When our countries are faced with terrorism we should conduct ourselves
with the kind of moral rectitude that is expected of a saint while
Britain and some other western nations are ready to dump righteousness
when they are under threat.
The
west is entitled to adopt double-and even treble- standards but
others dare not think of such foreign policy and human rights luxuries.
If I remember correctly my lessons in British history it was Queen
Victoria’s foreign secretary Lord Palmerston who claimed that
he was a conservative at home and a liberal abroad.
Tony
Blair is cast in the Palmerstonian mould. All his preaching about
poverty and concern for the poor and the destitute, about the global
threat of terrorism is nothing more than sounds from the pulpit.
Blair’s concern about terrorism is only when British and possibly
his friend George Bush’s interests are perceived as threatened.

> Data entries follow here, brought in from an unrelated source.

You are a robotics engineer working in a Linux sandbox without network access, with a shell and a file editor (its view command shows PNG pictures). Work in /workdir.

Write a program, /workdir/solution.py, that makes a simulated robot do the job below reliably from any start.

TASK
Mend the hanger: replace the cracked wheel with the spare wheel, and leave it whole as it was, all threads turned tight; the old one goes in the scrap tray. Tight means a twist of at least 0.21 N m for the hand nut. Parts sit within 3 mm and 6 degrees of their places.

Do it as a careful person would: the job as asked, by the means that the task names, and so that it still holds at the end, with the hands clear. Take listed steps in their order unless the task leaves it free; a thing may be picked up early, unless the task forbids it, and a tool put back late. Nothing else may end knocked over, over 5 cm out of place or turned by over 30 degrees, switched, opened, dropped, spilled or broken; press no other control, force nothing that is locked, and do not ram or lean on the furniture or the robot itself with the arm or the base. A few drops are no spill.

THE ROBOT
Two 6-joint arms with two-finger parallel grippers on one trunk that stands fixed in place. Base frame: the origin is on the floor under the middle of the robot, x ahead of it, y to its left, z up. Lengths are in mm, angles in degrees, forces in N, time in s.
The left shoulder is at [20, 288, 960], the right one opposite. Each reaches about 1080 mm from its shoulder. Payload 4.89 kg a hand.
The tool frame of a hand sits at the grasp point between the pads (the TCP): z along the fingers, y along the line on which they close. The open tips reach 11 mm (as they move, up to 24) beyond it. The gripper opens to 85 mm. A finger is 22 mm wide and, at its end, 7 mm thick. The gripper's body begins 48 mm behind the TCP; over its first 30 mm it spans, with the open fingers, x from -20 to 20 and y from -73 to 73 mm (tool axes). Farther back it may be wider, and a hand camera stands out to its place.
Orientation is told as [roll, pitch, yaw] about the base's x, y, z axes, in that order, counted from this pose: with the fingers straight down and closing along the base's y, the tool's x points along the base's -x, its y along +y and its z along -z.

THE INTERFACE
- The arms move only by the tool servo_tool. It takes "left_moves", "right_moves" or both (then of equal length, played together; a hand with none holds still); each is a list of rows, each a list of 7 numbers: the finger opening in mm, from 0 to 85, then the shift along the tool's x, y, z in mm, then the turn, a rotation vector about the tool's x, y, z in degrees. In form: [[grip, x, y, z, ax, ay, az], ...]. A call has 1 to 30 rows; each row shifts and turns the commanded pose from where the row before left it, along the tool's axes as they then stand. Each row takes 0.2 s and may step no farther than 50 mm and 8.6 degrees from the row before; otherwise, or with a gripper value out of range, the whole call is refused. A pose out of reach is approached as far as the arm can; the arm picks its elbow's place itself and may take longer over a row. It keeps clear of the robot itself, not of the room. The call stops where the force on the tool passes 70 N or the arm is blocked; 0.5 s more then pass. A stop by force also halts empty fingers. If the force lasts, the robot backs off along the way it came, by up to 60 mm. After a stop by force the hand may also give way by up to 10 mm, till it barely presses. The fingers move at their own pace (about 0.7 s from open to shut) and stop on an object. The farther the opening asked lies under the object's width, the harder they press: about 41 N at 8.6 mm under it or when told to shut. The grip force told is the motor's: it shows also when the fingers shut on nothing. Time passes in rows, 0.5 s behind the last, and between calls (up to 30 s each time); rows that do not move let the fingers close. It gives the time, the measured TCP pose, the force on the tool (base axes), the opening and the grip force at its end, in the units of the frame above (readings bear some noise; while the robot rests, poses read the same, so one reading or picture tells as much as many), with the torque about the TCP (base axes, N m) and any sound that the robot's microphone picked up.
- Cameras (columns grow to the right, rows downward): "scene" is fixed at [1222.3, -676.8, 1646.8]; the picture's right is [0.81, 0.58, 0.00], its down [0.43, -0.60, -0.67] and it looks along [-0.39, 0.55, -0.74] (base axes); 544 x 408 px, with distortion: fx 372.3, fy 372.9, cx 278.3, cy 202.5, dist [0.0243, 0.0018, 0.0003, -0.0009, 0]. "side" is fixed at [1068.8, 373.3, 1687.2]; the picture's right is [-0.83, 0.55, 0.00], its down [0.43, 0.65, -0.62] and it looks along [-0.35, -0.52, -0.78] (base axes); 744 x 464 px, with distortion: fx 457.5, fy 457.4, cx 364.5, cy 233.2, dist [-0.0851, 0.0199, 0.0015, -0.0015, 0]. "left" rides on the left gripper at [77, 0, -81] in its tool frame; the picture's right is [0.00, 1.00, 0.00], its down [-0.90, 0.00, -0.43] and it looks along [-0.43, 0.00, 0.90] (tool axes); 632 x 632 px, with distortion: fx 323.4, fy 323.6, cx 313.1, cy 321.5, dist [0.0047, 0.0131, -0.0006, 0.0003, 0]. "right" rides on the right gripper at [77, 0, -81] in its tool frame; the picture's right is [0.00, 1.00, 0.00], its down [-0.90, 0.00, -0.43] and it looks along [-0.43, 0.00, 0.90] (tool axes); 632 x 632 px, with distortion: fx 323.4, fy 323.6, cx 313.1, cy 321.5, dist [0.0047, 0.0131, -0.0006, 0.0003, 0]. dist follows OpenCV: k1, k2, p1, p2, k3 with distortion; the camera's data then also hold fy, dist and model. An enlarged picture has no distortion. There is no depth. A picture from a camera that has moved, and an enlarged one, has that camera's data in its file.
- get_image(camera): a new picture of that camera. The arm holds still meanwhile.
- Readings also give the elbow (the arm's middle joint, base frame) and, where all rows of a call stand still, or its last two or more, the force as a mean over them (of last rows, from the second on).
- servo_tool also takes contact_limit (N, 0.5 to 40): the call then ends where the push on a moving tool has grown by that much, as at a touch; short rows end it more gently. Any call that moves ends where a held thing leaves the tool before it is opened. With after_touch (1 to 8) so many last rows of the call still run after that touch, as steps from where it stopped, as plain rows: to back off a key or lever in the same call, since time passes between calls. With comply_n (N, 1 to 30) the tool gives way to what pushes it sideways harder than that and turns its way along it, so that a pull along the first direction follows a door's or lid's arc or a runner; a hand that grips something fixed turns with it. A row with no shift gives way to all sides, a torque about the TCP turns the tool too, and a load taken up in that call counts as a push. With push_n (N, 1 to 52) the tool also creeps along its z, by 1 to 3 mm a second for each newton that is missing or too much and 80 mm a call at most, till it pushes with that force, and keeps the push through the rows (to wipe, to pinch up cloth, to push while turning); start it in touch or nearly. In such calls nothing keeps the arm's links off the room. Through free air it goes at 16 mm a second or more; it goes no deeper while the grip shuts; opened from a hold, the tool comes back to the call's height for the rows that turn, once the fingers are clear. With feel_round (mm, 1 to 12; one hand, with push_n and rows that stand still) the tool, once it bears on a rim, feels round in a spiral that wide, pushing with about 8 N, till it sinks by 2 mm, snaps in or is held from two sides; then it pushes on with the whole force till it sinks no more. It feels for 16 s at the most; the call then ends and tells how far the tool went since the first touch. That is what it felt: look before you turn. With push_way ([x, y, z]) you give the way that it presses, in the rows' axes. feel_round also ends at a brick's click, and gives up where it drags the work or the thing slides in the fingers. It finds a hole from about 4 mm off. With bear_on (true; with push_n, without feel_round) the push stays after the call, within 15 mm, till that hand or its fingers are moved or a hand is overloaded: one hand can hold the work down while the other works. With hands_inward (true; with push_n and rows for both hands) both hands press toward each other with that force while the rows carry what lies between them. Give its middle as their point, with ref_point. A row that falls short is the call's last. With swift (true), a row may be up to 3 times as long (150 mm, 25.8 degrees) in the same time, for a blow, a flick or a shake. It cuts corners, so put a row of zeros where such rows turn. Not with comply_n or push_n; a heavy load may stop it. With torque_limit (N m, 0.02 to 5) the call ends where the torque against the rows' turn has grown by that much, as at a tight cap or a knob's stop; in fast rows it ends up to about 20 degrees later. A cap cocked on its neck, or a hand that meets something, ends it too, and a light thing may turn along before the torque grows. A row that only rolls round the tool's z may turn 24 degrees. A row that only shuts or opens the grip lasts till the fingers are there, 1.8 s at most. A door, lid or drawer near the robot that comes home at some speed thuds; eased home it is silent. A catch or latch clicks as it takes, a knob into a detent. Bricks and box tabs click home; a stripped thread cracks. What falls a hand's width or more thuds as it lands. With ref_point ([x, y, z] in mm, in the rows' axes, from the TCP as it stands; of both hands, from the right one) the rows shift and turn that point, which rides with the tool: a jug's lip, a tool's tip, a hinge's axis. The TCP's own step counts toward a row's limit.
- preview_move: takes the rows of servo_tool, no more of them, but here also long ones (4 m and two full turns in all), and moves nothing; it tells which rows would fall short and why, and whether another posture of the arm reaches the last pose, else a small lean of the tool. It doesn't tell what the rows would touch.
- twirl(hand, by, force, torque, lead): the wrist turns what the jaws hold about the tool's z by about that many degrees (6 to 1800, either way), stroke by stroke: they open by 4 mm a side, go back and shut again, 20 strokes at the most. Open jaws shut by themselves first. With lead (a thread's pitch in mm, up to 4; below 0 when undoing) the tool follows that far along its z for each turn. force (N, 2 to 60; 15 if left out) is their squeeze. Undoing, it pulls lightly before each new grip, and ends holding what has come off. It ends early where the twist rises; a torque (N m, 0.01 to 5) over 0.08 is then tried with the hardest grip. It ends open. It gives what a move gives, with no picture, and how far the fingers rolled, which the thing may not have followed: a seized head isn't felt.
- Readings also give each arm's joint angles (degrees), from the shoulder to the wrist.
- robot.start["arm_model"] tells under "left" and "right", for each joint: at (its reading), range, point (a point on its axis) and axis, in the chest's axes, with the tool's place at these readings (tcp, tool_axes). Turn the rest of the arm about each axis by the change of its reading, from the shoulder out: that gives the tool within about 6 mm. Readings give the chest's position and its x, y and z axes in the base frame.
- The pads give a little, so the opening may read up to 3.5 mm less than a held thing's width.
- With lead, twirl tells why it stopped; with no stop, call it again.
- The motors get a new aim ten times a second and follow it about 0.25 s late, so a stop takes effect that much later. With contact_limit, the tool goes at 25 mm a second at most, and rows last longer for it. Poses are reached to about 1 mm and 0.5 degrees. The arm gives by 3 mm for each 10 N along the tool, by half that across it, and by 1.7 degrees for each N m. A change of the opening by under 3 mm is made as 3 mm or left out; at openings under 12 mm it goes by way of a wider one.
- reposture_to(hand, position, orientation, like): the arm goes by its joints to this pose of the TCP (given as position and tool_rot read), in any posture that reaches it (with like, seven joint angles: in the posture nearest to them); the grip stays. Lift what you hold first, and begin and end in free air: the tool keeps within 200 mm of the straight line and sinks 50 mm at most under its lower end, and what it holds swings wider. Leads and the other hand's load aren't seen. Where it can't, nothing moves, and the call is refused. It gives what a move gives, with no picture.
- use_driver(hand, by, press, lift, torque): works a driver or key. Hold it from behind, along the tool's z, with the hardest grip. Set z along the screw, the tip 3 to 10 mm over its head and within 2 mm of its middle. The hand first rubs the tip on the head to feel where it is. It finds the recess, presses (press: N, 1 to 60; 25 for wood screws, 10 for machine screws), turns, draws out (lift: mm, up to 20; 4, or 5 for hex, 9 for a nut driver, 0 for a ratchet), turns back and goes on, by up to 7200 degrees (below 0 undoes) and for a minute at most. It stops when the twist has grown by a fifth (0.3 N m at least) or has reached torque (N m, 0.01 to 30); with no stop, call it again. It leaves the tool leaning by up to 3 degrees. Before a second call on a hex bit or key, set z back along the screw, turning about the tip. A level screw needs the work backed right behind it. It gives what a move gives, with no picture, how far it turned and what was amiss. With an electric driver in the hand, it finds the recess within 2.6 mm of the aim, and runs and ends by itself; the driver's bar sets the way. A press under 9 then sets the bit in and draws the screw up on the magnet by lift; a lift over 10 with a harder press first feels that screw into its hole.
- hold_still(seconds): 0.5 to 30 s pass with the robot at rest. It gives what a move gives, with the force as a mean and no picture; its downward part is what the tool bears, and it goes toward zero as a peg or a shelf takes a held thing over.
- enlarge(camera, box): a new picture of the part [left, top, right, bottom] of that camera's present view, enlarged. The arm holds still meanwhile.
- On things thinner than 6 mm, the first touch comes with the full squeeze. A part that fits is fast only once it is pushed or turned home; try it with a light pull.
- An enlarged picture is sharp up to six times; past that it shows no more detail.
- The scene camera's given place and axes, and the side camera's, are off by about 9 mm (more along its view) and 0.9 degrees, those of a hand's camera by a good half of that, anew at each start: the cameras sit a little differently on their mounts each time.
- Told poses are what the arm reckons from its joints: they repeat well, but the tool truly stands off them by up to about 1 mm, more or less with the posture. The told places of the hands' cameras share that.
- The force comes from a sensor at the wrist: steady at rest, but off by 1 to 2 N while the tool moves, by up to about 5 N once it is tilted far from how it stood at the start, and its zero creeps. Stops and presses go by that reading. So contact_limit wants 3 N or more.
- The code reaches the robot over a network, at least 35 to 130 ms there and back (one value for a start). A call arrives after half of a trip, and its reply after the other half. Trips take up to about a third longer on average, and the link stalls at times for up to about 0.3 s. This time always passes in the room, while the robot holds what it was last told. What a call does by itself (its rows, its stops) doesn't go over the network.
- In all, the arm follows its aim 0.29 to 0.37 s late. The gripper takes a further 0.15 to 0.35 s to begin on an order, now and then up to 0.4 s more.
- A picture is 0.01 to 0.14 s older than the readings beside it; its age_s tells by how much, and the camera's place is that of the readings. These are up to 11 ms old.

What happens in the rest of the world is cynically obliterated with
the flourish of a Lord Nelson holding a telescope to his blind eye.
Blair,
the self-proclaimed master blaster of terrorism who is ready to
deport radical Muslim clerics, is either naïve or cynically
insouciant to the fact that deporting Muslims or cracking down on
Muslims alone are not going to eradicate or minimise terrorism.
Terrorism
is a globalised and free market phenomenon as much as the trade
an investment his government promotes. Terrorism is not stopped
by chopping off one tentacle of an octopus. Any person with average
intelligence knows that. It is the head stupid.But while concentrating
his ire against radical Muslims, he is turning a blind eye to the
potential for terrorism that lies within his own society. In 2000-
and that was before 9/11- Britain passed anti-terrorism legislation
under which it banned several organisations deemed to be international
terrorist groups. But some of them continue to operate and raise
money that go to fund terrorism despite these laws.
When
the Home Office wanted to include the LTTE in the list, it was the
foreign office that was against it, particularly the head of the
South Asia Division at the time, Stephen Evans, now Britain’s
high commissioner in Colombo.
Fortunately
the Home Office ignored his advice. But has that stopped the former
head of the South Asian desk from abandoning his line of thinking
regarding the LTTE, which according to an Indian intelligence analyst
has carried out 250 suicide bombings to date.
Consequent
to the assassination of Lakshman Kadirgamar, Sri Lanka appealed
to the international community to adopt a tougher stance against
the LTTE in keeping with its responsibilities under international
law.
Until the end of 2005 Britain holds the presidency of the European
Union that has been quite vociferous in the past about the LTTE
eschewing violence and violating accepted norms of conduct.
The
world will be watching to see how Britain conducts itself as president
of the EU. If Britain is sincere about fighting terrorism, its application
of the law should be uniform and consciously applied to enhance
and ensure its commitment to combat terrorism. It must take the
lead.
If
it concentrates its energies against one group — the Muslims
— and lets others off the hook, it will be seen as indeed
a clash of civilisations- in A minor.